Shop Talk

Know rules before allowing pets around your business

Paisley, an Australian Shepherd mix, rests Friday in front of her owner, Megan Simpson, associate media director at Media Two Interactive in downtown Raleigh. Many stores, bars and restaurants allow animals, but each must follow different rules.
Paisley, an Australian Shepherd mix, rests Friday in front of her owner, Megan Simpson, associate media director at Media Two Interactive in downtown Raleigh. Many stores, bars and restaurants allow animals, but each must follow different rules. atricoli@newsobserver.com

Who doesn’t love their dog?

The loyal pets are known to help humans lower blood pressure and fight stress, and many small-business owners bring them to work and allow their customers to shop with them.

Friday is the 17th annual “Bring Your Dog to Work Day,” an event created by Pet Sitters International to encourage non-pet owners to adopt an animal by seeing pets and their owners together.

As great as dogs in the office might be, different types of companies are subject to various state rules and restrictions.

So if you plan to celebrate or bring your dog to work as always, here’s what you need to know about allowing animals in your place of business.

Restaurants

The Department of Health and Human Services says restaurant owners can allow dogs on patios and other outdoor seating. If the dog is a service animal, the business owner must allow it inside.

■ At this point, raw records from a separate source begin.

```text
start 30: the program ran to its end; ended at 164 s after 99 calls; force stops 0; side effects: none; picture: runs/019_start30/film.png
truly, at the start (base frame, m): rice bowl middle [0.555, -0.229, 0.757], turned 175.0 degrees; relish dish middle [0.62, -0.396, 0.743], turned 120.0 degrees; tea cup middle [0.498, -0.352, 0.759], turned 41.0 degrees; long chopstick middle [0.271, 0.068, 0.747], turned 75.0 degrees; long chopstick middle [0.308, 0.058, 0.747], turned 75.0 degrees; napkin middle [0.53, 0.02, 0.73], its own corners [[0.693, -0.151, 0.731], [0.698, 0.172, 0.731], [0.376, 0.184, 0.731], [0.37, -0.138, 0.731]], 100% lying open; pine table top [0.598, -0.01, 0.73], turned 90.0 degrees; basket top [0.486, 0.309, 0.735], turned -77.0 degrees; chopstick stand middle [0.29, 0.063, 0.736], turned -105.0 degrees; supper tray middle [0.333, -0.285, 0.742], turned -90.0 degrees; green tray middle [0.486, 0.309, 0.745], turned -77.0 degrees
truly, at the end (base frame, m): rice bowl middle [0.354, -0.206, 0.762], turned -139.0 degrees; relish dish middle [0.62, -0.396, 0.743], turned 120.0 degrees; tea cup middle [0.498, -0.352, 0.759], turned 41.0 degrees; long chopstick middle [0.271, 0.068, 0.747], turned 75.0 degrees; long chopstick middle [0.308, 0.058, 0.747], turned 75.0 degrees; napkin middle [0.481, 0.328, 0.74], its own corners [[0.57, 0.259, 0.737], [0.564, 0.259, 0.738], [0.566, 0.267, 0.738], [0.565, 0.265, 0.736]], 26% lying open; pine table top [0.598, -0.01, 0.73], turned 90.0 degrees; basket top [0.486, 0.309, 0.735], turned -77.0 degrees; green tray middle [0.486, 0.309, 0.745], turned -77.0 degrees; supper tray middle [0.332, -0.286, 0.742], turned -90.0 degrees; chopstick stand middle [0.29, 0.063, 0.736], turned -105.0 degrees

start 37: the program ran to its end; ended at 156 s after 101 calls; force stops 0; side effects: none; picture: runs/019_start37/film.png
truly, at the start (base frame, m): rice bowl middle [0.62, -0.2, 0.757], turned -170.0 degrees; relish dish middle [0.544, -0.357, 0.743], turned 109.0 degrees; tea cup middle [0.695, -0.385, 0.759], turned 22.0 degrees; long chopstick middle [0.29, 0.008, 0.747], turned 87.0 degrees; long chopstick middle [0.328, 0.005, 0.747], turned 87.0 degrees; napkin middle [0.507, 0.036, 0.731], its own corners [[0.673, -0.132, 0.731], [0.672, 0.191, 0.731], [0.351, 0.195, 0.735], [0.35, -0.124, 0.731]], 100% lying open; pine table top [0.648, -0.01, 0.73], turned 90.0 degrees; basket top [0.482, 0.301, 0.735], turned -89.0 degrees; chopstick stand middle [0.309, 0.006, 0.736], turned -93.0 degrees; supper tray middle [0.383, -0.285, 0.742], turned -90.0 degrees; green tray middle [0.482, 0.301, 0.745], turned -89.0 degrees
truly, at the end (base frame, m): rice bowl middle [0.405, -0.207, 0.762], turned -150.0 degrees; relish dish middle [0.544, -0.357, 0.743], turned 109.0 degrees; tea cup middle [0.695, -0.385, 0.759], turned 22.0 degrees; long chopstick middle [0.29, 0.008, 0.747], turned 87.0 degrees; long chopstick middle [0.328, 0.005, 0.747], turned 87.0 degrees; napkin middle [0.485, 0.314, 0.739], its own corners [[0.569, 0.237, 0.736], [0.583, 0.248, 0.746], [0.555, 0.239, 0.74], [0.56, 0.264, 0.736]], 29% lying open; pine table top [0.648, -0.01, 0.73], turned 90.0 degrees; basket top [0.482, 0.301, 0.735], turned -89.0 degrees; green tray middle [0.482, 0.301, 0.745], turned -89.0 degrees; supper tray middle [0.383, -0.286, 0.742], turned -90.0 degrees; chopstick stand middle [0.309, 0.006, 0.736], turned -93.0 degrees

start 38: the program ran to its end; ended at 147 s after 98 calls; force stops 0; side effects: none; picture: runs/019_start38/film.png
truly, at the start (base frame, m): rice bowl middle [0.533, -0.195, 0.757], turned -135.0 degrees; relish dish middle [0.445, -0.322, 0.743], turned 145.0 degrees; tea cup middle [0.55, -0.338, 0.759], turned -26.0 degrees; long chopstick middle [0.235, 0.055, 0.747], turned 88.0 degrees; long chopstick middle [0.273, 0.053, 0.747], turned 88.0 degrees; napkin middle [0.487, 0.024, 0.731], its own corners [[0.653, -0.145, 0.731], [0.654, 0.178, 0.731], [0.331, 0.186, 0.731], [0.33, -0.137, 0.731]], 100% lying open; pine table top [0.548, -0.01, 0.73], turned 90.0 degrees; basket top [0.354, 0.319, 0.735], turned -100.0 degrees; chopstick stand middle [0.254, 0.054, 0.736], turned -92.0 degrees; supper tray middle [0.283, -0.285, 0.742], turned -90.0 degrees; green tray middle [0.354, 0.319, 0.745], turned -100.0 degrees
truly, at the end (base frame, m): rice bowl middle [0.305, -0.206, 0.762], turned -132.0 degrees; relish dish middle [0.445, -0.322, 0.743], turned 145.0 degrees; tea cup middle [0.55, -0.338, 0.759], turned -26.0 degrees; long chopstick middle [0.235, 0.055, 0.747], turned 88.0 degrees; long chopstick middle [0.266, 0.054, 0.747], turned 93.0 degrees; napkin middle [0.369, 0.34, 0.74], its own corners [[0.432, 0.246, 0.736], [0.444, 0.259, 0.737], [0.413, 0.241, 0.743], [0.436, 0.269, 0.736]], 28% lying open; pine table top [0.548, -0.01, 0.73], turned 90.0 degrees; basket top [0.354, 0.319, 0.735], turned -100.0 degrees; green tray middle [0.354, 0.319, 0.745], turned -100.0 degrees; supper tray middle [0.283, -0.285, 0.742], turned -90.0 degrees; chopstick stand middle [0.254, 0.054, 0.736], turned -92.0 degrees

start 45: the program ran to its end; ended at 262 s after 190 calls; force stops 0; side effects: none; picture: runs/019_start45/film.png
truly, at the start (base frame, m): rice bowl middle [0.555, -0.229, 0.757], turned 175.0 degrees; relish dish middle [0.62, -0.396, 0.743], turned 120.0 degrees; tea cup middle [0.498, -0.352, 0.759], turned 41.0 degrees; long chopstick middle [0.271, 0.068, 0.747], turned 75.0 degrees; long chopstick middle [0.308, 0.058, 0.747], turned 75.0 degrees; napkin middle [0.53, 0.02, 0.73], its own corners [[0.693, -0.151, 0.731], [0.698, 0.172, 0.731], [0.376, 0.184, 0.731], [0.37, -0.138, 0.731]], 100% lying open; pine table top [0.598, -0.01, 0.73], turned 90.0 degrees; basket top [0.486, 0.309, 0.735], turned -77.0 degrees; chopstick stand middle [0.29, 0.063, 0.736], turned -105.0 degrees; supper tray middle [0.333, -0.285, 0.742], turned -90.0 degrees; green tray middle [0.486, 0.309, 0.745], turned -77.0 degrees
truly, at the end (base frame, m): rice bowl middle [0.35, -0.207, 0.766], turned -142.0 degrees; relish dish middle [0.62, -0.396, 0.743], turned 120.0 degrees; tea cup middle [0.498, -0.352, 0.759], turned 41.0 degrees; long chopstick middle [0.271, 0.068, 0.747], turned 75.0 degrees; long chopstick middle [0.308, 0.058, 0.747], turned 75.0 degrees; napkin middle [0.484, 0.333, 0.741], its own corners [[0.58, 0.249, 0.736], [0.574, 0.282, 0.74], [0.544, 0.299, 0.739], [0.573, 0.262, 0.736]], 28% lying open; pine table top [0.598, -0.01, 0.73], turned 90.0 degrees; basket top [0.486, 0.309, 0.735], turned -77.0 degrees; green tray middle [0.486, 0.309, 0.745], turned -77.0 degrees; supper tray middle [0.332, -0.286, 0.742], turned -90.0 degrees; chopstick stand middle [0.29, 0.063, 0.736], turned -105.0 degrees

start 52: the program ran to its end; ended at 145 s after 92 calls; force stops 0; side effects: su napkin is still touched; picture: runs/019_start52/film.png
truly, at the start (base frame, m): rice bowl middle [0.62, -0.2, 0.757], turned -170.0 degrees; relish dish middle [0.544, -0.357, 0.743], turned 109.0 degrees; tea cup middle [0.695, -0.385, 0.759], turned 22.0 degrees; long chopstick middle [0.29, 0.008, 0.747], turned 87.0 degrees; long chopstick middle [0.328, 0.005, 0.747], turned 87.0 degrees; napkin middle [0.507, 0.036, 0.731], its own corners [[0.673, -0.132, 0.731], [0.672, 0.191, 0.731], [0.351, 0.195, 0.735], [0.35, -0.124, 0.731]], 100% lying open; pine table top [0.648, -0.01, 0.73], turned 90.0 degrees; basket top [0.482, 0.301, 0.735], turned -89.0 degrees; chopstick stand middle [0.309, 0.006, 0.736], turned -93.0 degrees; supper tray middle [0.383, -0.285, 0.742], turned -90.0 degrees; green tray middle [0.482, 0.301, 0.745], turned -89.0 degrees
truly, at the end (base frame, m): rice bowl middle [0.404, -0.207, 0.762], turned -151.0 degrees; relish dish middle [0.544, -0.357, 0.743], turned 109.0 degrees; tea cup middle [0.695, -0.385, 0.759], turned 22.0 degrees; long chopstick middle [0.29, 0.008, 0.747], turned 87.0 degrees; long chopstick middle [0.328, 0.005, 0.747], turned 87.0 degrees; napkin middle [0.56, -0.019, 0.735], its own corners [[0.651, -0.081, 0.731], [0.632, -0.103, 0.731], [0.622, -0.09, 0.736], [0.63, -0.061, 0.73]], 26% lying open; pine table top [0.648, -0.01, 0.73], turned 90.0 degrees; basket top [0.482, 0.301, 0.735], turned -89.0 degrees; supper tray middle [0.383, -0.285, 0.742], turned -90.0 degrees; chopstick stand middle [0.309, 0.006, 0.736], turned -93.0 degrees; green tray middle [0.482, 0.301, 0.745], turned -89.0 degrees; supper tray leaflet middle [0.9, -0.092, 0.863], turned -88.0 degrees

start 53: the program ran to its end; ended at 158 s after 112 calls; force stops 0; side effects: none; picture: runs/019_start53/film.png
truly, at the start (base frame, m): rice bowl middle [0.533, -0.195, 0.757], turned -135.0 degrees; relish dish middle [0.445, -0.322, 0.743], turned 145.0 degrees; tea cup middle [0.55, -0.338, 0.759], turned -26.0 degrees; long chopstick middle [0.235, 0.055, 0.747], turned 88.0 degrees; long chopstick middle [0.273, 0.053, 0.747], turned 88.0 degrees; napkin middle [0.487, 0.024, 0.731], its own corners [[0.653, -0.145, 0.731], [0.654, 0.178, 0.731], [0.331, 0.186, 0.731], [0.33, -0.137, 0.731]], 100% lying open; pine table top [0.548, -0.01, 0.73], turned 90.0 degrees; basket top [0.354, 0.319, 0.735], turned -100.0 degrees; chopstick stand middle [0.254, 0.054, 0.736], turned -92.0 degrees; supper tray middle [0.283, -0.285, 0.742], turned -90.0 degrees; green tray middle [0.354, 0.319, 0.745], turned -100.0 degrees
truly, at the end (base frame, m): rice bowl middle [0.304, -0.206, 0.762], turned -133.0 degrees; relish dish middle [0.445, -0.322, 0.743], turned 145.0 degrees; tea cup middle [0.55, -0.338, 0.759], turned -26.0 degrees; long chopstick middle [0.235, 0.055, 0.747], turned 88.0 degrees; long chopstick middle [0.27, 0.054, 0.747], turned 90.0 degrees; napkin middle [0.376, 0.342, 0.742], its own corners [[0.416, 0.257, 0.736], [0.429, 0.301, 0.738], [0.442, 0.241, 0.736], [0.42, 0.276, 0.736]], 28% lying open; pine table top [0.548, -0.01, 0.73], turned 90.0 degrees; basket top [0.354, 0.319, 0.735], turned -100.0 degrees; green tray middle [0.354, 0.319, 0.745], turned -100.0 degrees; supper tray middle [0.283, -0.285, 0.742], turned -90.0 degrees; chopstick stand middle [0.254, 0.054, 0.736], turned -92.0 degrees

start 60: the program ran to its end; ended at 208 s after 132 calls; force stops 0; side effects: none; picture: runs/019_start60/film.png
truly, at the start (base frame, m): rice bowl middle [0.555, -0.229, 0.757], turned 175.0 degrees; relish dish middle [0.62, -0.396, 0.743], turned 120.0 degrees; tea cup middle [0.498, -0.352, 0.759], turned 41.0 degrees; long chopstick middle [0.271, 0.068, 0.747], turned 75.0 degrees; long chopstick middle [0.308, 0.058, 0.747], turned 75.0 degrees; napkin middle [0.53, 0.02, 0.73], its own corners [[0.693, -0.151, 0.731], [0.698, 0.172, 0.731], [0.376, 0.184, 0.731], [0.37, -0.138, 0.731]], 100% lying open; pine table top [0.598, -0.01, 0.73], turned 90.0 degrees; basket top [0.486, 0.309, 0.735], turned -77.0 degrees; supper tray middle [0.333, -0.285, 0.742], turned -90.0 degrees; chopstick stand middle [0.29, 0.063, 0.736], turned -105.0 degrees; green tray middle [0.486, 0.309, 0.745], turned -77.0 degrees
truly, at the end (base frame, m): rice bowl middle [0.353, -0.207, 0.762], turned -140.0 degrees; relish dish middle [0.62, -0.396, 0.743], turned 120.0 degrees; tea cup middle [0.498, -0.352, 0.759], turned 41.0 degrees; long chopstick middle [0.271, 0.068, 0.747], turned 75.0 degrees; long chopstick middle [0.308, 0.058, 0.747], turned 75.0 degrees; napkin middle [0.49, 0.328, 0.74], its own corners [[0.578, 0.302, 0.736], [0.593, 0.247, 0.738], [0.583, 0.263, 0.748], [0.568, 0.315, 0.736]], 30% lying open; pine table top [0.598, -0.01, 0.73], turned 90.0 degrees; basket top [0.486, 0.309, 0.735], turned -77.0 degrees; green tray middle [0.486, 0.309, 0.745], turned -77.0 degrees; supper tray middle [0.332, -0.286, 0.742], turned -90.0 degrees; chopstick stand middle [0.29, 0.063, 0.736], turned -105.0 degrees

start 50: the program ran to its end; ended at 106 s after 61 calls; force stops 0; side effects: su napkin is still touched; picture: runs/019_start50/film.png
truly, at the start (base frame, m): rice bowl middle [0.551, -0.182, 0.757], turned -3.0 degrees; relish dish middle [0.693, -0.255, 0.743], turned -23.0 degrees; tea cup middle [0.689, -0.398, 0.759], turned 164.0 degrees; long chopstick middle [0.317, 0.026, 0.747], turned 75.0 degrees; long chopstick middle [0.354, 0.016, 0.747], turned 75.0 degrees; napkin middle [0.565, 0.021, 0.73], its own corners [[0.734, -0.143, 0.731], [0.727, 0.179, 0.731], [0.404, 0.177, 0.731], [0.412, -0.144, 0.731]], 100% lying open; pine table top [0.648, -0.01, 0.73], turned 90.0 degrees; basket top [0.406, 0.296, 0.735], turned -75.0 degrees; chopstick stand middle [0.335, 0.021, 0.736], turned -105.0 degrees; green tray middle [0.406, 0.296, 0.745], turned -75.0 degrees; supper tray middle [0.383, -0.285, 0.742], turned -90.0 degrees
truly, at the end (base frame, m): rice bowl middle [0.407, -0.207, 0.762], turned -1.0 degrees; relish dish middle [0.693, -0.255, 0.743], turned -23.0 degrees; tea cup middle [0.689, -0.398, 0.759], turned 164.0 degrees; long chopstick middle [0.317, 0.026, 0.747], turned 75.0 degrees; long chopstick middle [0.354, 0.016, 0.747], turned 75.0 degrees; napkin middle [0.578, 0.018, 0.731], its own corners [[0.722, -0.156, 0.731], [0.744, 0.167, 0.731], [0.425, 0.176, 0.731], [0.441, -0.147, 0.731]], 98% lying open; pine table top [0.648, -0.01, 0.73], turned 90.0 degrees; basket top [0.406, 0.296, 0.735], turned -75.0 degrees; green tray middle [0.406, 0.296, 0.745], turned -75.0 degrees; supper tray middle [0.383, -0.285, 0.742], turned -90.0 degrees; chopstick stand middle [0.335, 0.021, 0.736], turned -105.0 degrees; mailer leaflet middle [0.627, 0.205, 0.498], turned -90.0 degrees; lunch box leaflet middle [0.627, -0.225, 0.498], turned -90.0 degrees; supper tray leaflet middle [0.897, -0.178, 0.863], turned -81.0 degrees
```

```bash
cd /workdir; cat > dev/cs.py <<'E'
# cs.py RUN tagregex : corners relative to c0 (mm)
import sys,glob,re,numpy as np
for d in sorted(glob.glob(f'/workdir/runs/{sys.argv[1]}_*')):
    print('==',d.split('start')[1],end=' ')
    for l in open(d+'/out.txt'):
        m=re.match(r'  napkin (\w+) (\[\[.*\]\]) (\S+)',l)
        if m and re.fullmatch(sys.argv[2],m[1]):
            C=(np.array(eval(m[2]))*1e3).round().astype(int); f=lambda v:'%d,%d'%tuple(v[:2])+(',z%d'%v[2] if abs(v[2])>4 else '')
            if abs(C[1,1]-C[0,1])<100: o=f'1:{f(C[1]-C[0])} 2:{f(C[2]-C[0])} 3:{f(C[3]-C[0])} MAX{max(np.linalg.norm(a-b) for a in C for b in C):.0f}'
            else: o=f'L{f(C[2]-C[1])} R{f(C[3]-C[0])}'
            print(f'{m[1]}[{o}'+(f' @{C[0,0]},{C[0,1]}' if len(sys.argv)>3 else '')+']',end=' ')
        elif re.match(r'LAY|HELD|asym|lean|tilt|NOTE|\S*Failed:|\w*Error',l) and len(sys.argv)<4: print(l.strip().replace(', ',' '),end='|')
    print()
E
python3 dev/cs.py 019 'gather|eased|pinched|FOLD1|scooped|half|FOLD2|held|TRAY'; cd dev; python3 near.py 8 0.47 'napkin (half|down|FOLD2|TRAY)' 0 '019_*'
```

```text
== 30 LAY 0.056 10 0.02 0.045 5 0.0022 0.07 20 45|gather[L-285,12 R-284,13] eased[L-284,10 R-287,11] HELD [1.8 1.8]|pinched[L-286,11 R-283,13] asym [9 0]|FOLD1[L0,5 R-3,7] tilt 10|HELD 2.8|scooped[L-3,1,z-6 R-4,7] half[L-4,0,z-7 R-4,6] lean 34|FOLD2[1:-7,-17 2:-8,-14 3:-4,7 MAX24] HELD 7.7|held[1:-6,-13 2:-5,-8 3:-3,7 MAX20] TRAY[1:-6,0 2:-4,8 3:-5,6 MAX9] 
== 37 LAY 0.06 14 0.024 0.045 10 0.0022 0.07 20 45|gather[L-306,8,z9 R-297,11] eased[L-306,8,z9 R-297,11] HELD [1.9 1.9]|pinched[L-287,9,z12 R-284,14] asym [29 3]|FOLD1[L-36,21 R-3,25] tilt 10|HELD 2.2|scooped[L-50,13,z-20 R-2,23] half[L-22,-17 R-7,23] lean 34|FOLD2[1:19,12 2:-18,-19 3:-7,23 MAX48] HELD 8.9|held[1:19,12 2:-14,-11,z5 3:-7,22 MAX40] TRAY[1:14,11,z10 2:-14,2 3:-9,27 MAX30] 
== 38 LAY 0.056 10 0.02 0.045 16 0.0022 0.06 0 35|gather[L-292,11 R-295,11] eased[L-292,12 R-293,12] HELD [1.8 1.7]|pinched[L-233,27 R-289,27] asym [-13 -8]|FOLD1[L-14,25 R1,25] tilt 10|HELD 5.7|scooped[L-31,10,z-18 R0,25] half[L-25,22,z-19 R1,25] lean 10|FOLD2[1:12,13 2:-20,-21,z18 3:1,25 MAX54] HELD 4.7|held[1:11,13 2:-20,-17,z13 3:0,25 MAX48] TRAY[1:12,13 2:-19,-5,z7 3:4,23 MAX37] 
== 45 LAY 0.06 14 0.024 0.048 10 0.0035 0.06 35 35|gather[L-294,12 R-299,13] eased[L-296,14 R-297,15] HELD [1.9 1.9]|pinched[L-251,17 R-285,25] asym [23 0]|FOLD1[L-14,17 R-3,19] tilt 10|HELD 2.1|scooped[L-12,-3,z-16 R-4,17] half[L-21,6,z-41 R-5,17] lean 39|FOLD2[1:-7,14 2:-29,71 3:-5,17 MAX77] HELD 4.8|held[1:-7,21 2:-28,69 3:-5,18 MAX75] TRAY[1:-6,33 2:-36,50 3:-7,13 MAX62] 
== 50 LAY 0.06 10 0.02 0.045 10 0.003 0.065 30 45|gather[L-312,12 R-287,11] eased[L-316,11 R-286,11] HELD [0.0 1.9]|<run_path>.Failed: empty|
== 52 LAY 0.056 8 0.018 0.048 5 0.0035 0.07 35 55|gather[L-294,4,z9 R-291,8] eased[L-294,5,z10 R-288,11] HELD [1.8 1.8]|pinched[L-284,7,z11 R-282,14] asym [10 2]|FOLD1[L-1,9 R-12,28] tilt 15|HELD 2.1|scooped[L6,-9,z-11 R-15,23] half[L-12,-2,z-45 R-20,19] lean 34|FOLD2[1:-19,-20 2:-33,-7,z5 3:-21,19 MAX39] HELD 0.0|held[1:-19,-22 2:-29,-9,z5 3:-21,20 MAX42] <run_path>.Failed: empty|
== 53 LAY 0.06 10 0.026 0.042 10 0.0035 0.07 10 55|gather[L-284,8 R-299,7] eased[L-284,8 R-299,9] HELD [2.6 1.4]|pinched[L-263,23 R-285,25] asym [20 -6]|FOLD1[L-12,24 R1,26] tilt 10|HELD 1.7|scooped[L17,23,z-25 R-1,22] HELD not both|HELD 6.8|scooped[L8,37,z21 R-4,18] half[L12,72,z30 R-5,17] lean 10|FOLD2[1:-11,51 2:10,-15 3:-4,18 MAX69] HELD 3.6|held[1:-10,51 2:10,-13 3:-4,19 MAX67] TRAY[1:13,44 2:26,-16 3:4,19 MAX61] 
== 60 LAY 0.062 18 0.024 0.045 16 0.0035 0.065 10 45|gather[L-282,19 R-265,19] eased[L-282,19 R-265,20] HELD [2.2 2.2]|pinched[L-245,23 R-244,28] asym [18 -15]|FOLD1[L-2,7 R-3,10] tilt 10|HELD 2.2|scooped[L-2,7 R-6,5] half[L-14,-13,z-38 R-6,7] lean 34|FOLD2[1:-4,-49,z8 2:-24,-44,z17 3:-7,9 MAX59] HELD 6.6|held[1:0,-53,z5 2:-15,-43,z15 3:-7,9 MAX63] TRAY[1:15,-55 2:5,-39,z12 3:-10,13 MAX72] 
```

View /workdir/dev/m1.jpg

Even if dogs are allowed outside a restaurant, they cannot come into contact with the employees, food, serving dishes or utensils. So, your customers can’t put their plates on the ground and let Fido finish their dinners. If your employee pets a dog, they are breaking the state rule.

Andre Pierce, environmental health and safety director for Wake County, said employees touching a dog or cat and not washing their hands before going back to work is the primary public health concern. Still, he doesn’t think it’s likely animals present a serious threat of illness. The state rule is classified as a core violation, which is the lowest priority.

“In food safety,” Pierce said, “there are more things to focus on that are directly related to foodborne illness.”

Pierce said animals are allowed outside because it is difficult to prohibit people from bringing their pets to a restaurant’s sidewalk seating. In downtown Raleigh especially, Pierce says it’s becoming more common for people to bring their pets to dinner.

The state rule is set up based on FDA regulations. Counties are prohibited from making changes to this rule, mostly because it is too hard for chain restaurants to be compliant if regulations are different in every county.

“The industry likes to have a common set of codes,” he said.

Breweries

For breweries, the rules for allowing animals are a little trickier. If a bar chooses to allow pets, it can only sell food if it’s wrapped and sealed in disposable packaging.

Fullsteam Brewery in Durham has been welcoming dogs inside since opening in 2010. Owner Sean Lilly Wilsonsaid dogs are a part of the brewery’s identity.

“It sets the tone that its a unique, indoor-outdoor environment,” he said.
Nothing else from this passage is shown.